Refinery margin tracker: US margins react to weak demand, rising stocks and RINs prices

US margins softened as refiners got ahead of demand by pumping up runs while sentiment for the possibility of some refiner relief from the US Renewable Fuel Standard is undercutting the record high price of RINs, an analysis from S&P Global Platts showed on June 14.

The price of RINs – the renewable credits that obligated parties like refiners need to buy to meet their renewable volume obligation for blending ethanol and biodiesel into their gasoline and diesel under the Environmental Protection Agency’s RFS – had been on the upswing due to uncertainty over 2021 RVOs.

And because RINs are built into US refining margins this resulted in an inflation of US margins versus those in Asia and Europe.

The fall-off June 11 in the RINs price as the market digested the fact the EPA was likely to rejig the RFS – something that refiners like PBF, CVR Energy and HollyFrontier have been calling for – is a positive for most refiners in the long run but one with only a slight impact on last week’s margins.

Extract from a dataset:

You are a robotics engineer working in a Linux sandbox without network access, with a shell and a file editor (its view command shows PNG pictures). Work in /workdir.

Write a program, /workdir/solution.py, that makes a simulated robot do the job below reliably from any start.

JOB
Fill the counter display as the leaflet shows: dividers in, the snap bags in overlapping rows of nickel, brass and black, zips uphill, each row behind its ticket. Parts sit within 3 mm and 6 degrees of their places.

Weak demand overwhelms rising RINs prices

The price of both D6 ethanol RINs and D4 biodiesel RINs both ended the week at a record high of just under $2/RIN while the RVO – the aggregate cost of RFS compliance for all mandated fuels – also ended the week at record highs averaging 22.80 cents/gal.

While last week’s higher RINs costs provided margin support, the softening of refining margins week-on-week was more a function of stock builds and weakening demand.

US refinery utilization breached the 90% mark for the first time post-pandemic – averaging 91.3% of capacity for the week ended June 4, according to most recent Energy Information Administration data.

This increased total US gasoline inventories for the week ended June 4 by about 7 million barrels to 241 million barrels while showing a drop of 666,000 b/d in demand to 8.48 million b/d.

“The DOEs showed poor domestic demand numbers across the board leading to another large build for clean product inventories,” wrote JP Morgan analyst Phil Gresh in a June 13 research note.

Gresh cited two factors for the poor demand showing – the negative weather impact from a rainy and stormy long Memorial Day weekend curtailed travel and “some multi-week hangover effect of the Colonial Pipeline outage.”

Weak demand, high imports hurt USAC margins

On the US Atlantic Coast, the cracking margin for Arab Light averaged $9.26/b for the week ended June 11, down from 68 cents/b from the $9.94/b the week earlier, according to S&P Global Platts Analytics margin data.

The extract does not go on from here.